Fig. 5. Modeling studies based on VDR DBD structure. (A) Model of the VDR homodimer bound to a DR2 element. A likely steric clash is boxed. This figure was made with Molscript (Kraulis, 1991). (B) Model of the VDR homodimer bound to a DR4 element. Molecular surfaces of the proteins are shown. (C) Model of the RXR–TR heterodimer bound to DR3 DNA from the VDR homodimer structure. Proteins were placed by superimposing the backbone atoms of the core DBD and DNA half-site. (B) and (C) were prepared with GRASP (Nicholls et al., 1991).

Fig. 6. Protein–DNA contacts observed in the three response elements. (A) Base-specific contacts. The DNA is drawn underwound for clarity only. Hydrogen bonds are depicted as arrows, with the donor at the tail of the arrow. Dashed lines represent hydrogen bonds seen in only one of the two half-site complexes. If a side chain has more than one functional group, arrows contacting the same region on an oval arise from the same group. (B) Backbone contacts common to at least five of six half-sites. Dotted lines are interactions seen only in the upstream half-complex. (C) Details of the Glu42 and Arg50 hydrogen bonds in selected complexes showing key specifying interactions.
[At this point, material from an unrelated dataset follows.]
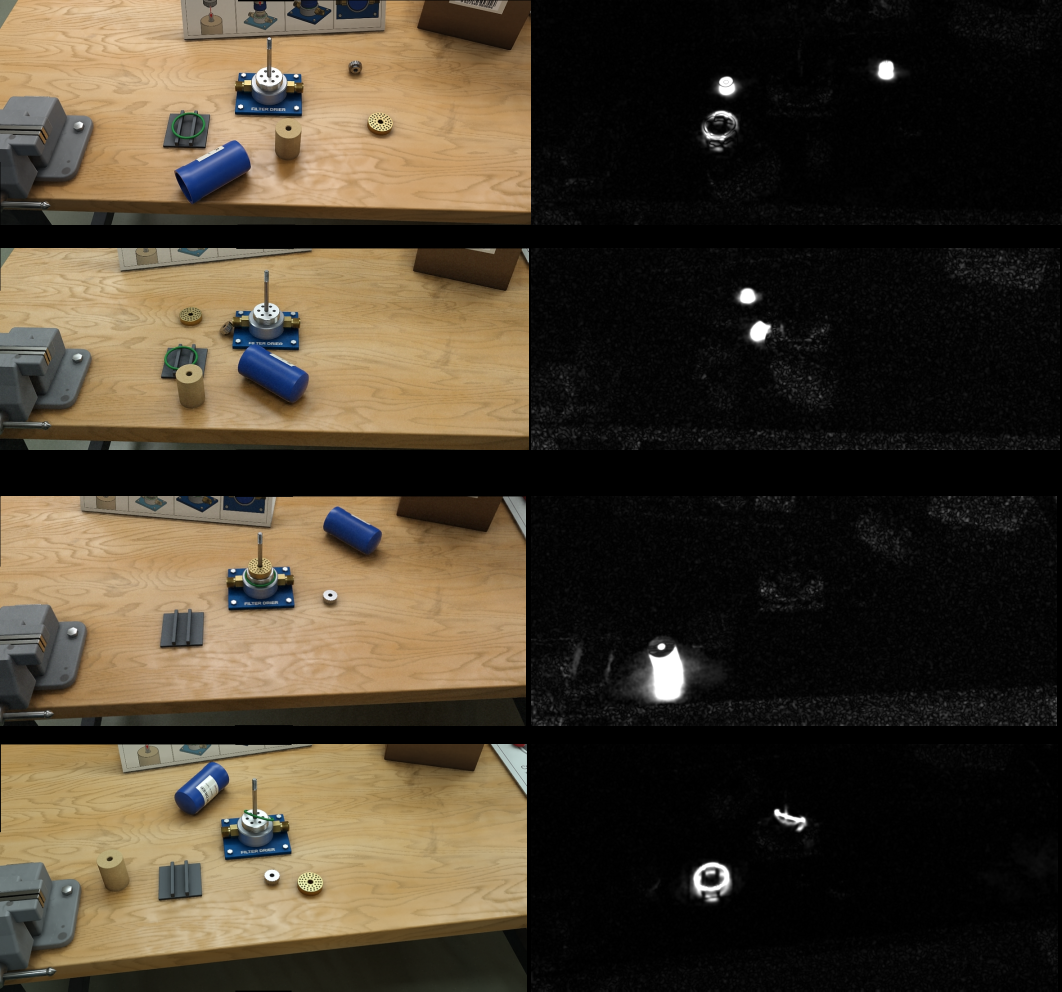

Fig. 7. Structure-based mutations and RXR–VDR DBD heterodimer formation. (A) A typical chromatogram showing isolation of dimeric DBD–DNA complexes on Superdex 75. (B) SDS–PAGE analysis of proteins in the complex peak. The lanes labeled ‘Load’ show the actual mixture of proteins applied to the column, and those labeled ‘Peak’ show the composition of the peak fraction of the protein–DNA complex peak. With full-length VDR–RXRΔAB–DR3 and RXR DBD–TR DBD–DR4, both proteins are recovered (lanes 2 and 7), indicating heterodimerization. With wild-type VDR and RXR DBD (lane 4), no RXR is observed. Since the protein:DNA ratio of the peak was determined to be 2:1, this indicates that only VDR homodimers are formed. In contrast, lane 5 shows that the mutant VDR and RXR DBDs form heterodimers since both proteins are recovered in the peak fraction. (C) Rationale behind structure-based mutations of VDR and RXR DBDs. Wild-type VDR and RXR DBDs are labeled V and R, mutant proteins are labeled V′ and R′, and half-site DNA is represented as an arrow. The favored dimeric species are boxed and the disfavored assembly pathway is indicated with an X.